• Klungo
In summary, the proof by contradiction method states that if we have a set of premises that lead to both Q and ¬Q being true, then the original premise of ¬P must be false and thus P must be true. This is proven using the nine rules of deduction, particularly rule 8 which allows us to introduce a disjunction (¬P∨P) in order to reach the desired conclusion.
Klungo
I'm reading through a text's proof on proof by contradiction. But it makes inexplicable jumps and doesn't appear to use some of the things brought up.

Here's the theorem and proof in the text (shortened with comment).

$$\mbox{Theorem: If } \Sigma \cup \{\lnot P\} \vdash \{Q\} \mbox{ and }\Sigma \cup \{\lnot P\} \vdash \{\lnot Q\} \mbox{ then } \Sigma \vdash \{P\}.$$

$$\mbox{Proof: }\Sigma \vdash \{P \lor \lnot P\} \mbox{ ,(1) [I understand this result]. }$$
$$\Sigma \cup \{P\} \vdash \{P\} \mbox{,(2) [By Axiom]. }$$
$$\Sigma \vdash \{\lnot P,P\} \mbox{ ,(3) [I understand this result]. }$$

$$\mbox{Since }\Sigma \cup \{\lnot P\} \vdash \{Q\} \mbox{ and }\Sigma \cup \{\lnot P\} \vdash \{\lnot Q\} \mbox{ ,then }\Sigma \cup \{\lnot P\} \vdash \{P\}\mbox{ ,(4) [?]. }$$

$$\Sigma \cup \{P \lor \lnot P\} \vdash \{P\} \mbox{ ,(5) [Follows from (4)]. }$$
$$\Sigma \vdash \{P\} \mbox{ ,(6) [Follows from (5)]. }$$

It doesn't get much clearer than this in the text. There should be no errors.

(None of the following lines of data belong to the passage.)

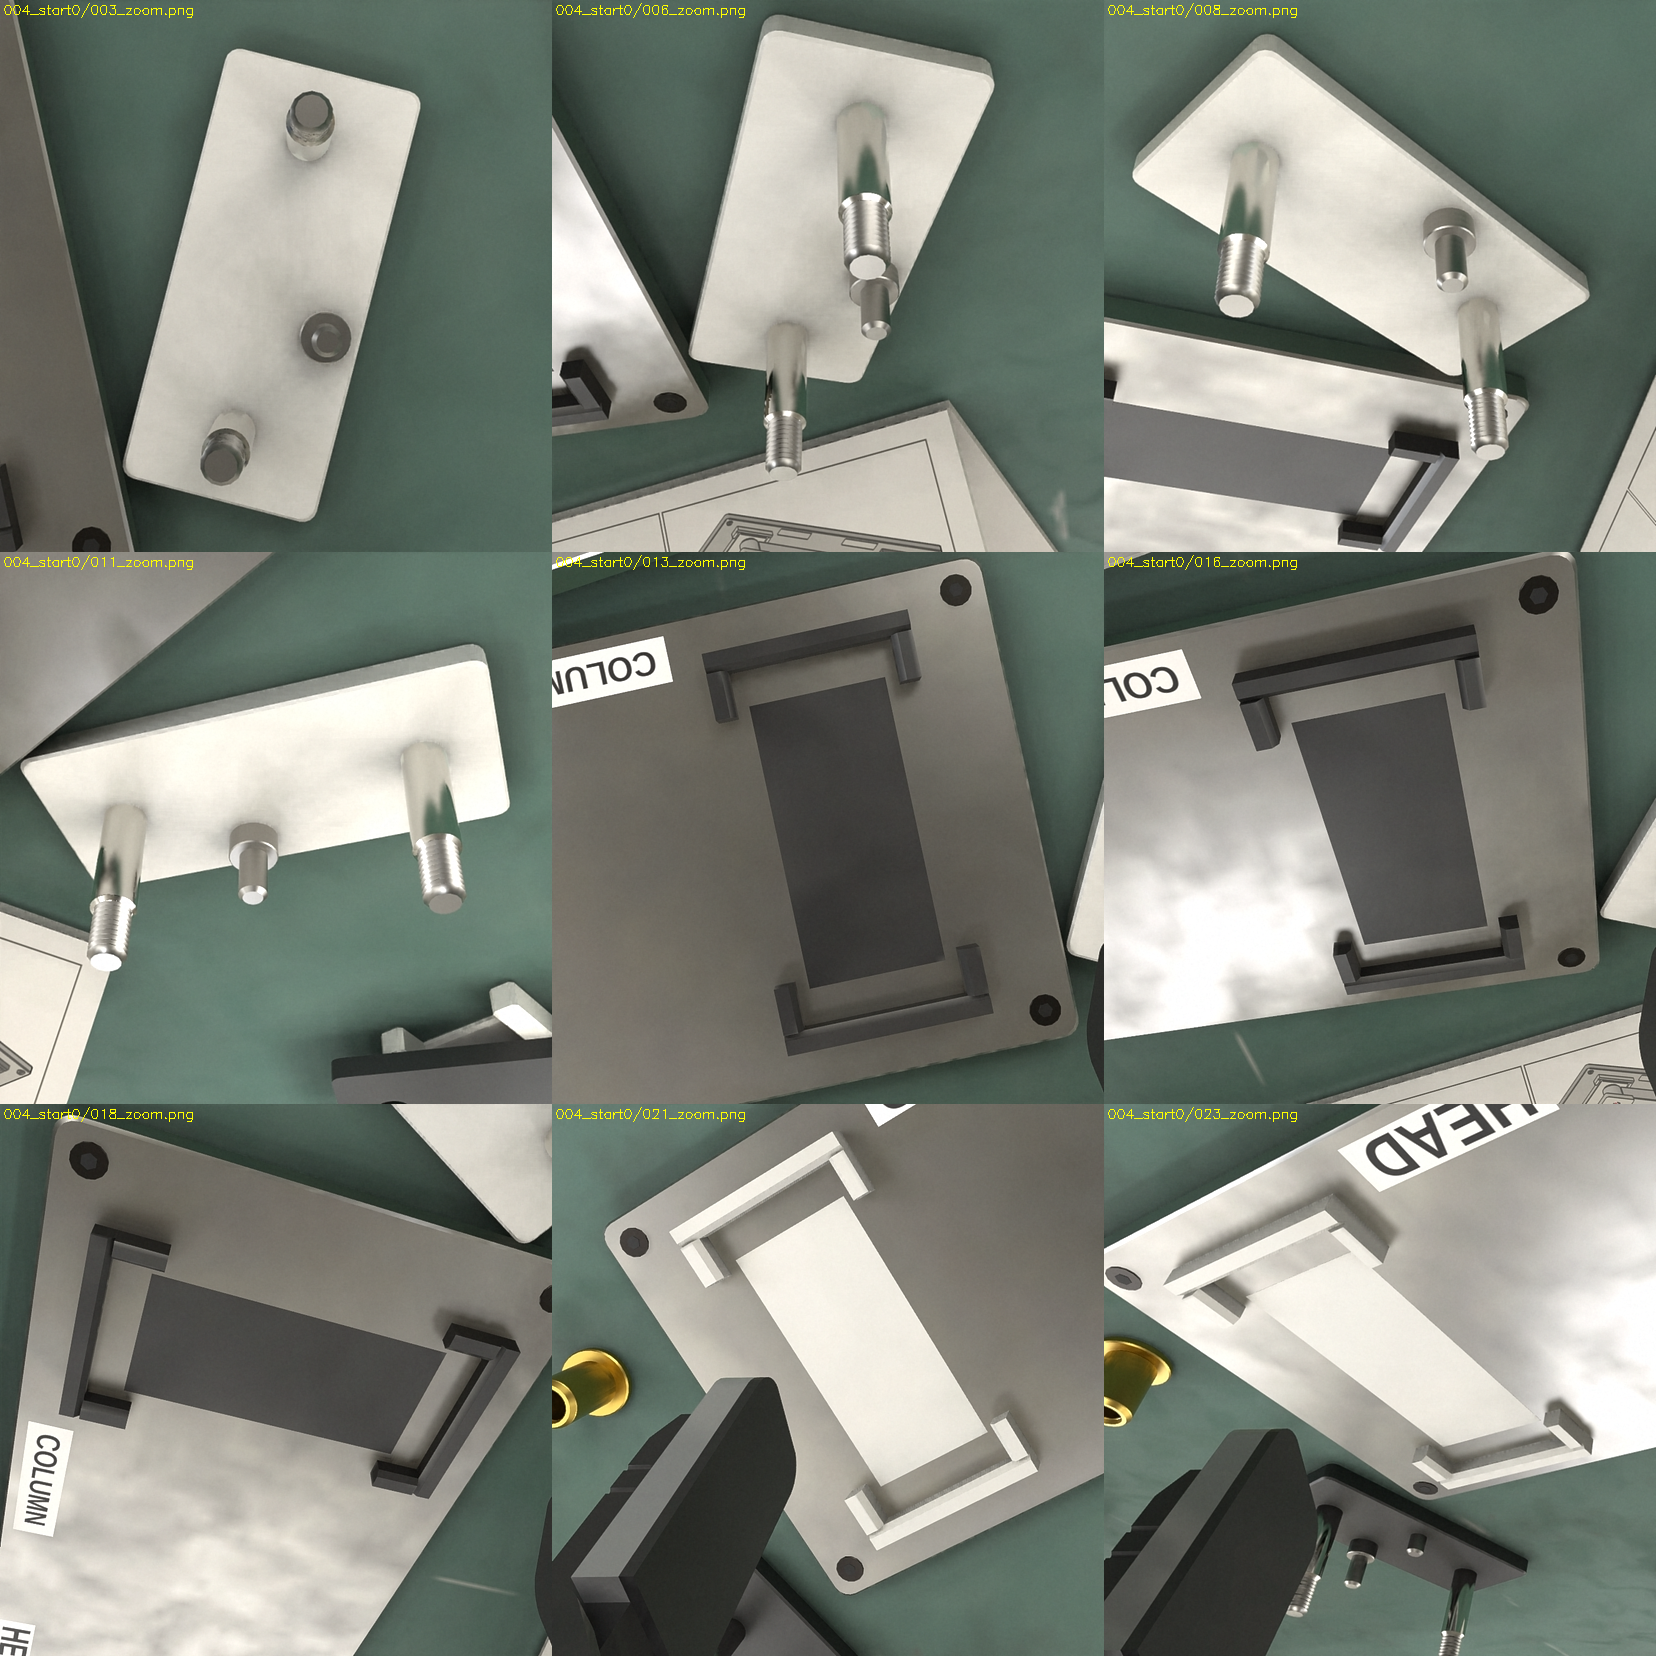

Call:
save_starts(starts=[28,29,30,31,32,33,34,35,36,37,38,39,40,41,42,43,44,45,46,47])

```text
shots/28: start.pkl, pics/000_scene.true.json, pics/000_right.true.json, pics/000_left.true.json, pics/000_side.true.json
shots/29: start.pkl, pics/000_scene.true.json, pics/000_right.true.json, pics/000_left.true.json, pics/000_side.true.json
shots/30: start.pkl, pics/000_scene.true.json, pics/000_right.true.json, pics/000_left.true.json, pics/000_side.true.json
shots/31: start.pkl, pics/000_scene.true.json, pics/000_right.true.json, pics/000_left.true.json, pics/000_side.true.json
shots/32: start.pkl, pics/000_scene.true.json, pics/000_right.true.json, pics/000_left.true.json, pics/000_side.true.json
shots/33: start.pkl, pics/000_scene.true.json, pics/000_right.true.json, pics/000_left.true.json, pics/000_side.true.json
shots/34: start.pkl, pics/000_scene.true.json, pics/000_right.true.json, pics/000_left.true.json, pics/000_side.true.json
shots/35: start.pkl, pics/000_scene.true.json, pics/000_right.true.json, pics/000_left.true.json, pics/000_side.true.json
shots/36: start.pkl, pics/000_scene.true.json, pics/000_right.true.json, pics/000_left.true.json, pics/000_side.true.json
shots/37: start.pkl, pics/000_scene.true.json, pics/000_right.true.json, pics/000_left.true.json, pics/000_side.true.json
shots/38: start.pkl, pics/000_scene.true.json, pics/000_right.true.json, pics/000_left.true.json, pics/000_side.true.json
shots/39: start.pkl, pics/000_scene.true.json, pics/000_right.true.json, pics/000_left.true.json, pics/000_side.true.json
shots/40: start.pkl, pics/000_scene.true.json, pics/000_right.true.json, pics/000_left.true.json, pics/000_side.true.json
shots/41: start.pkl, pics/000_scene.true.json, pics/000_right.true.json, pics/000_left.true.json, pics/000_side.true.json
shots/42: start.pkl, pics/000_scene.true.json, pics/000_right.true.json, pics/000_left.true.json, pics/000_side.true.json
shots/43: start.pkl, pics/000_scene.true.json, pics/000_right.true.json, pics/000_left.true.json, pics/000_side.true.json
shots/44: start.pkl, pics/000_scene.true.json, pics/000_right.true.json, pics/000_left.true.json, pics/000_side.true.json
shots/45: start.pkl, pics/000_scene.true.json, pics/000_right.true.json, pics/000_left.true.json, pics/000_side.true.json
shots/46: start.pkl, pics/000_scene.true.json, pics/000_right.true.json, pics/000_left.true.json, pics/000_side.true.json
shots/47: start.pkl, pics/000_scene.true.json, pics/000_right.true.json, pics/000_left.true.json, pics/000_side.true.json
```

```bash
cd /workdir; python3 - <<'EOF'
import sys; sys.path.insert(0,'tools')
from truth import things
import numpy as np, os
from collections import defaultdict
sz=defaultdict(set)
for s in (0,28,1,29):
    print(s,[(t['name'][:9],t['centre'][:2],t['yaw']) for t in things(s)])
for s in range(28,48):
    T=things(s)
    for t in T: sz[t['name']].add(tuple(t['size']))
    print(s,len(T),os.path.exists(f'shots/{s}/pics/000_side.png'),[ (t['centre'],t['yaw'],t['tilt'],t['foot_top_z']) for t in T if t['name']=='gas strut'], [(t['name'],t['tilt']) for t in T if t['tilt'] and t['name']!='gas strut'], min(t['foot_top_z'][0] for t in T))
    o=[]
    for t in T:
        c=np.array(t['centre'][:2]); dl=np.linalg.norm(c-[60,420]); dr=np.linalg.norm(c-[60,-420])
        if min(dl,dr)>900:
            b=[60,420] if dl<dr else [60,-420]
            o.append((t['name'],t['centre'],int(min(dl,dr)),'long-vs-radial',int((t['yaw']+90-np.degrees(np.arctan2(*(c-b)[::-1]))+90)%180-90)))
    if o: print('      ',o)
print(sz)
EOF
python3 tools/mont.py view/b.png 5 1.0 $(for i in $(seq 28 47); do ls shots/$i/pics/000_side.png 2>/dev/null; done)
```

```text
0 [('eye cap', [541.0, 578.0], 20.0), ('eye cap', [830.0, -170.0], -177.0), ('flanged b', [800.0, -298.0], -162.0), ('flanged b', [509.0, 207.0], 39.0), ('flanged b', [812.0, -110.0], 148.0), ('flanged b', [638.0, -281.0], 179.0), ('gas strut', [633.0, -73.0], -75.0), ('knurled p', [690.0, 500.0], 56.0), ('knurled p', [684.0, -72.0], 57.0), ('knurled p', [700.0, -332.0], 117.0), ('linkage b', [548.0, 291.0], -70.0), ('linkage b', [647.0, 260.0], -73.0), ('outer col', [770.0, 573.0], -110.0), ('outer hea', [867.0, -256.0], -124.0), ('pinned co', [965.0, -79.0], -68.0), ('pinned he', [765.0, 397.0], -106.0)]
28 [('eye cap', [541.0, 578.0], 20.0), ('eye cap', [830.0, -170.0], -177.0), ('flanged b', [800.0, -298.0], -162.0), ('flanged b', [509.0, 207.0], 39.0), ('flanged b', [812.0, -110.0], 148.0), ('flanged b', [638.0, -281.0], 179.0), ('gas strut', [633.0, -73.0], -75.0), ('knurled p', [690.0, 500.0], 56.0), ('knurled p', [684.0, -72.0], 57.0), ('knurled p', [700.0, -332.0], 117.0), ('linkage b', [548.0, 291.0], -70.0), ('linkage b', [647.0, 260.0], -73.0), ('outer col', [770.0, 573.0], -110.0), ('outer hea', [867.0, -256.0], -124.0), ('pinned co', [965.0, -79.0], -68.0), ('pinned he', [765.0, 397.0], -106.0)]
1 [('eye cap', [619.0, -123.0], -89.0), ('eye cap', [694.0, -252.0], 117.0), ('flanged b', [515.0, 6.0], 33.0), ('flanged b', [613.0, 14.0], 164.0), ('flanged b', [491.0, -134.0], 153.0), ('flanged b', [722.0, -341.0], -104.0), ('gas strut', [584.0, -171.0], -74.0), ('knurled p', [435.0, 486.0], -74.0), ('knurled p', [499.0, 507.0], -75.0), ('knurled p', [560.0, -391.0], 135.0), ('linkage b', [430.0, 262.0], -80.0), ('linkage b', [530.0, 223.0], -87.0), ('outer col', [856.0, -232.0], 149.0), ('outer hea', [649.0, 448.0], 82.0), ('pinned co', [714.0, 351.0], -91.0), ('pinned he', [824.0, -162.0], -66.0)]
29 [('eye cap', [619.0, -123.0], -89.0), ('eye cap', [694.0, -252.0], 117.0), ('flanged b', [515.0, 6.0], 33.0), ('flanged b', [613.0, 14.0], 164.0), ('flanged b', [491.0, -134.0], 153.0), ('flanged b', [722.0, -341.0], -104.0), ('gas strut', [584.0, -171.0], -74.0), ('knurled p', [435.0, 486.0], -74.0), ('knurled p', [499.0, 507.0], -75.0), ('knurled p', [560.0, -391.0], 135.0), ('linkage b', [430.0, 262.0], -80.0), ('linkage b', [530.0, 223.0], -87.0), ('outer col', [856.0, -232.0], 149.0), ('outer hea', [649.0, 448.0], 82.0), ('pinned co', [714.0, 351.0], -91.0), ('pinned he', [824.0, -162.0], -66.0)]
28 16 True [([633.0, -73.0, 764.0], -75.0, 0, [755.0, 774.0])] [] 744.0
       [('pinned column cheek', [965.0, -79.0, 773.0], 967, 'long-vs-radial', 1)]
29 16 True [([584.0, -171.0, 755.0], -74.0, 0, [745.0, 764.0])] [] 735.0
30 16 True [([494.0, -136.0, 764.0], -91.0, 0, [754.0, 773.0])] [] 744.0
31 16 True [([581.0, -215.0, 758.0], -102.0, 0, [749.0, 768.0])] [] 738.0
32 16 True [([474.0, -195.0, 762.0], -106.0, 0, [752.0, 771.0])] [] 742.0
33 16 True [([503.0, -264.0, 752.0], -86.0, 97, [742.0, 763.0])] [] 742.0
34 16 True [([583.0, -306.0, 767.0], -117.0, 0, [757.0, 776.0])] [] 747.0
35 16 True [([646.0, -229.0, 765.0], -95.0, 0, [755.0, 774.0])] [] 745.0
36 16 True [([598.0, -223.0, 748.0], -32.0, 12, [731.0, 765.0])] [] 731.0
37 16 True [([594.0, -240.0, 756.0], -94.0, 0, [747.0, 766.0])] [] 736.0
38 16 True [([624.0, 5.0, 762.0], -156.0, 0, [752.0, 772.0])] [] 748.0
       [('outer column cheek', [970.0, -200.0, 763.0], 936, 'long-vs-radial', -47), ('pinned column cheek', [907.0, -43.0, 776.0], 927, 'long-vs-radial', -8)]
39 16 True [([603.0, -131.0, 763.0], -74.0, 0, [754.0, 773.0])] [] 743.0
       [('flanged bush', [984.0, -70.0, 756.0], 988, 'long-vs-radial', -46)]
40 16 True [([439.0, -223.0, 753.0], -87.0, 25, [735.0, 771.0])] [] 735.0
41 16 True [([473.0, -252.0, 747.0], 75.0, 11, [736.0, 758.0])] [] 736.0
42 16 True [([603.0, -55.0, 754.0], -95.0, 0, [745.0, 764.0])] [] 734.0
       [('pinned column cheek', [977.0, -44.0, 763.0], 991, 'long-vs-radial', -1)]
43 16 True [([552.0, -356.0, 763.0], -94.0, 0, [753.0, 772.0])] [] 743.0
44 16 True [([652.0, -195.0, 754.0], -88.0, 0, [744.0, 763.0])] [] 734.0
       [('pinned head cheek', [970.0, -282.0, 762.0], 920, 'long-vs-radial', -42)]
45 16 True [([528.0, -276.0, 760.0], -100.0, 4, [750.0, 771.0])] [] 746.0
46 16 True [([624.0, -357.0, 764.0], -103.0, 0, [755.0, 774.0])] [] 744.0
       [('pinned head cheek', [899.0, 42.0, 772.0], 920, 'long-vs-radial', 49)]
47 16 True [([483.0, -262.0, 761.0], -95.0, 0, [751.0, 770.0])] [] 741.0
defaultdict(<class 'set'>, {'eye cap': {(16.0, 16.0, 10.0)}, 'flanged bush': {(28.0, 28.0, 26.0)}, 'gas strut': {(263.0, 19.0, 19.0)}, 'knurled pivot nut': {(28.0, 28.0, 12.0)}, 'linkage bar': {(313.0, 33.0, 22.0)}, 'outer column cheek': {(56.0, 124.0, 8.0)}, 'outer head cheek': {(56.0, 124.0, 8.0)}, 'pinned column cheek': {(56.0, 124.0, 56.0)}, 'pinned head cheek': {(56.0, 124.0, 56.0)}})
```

There are some widely recognized conventions in logic but nobody is going to know what Axiom 2 says unless you at least reveal what book you are reading. (And even with that, getting an answer will depend on someone else having a copy of the book.)

These are deductions. The axiom is just the name given to say that a sentence P can be formally proved by sentence P itself.

I'll clarify rules later tonight.

Suppose that proof by contradiction was logically invalid...

Apologies for the late post. Something's come up.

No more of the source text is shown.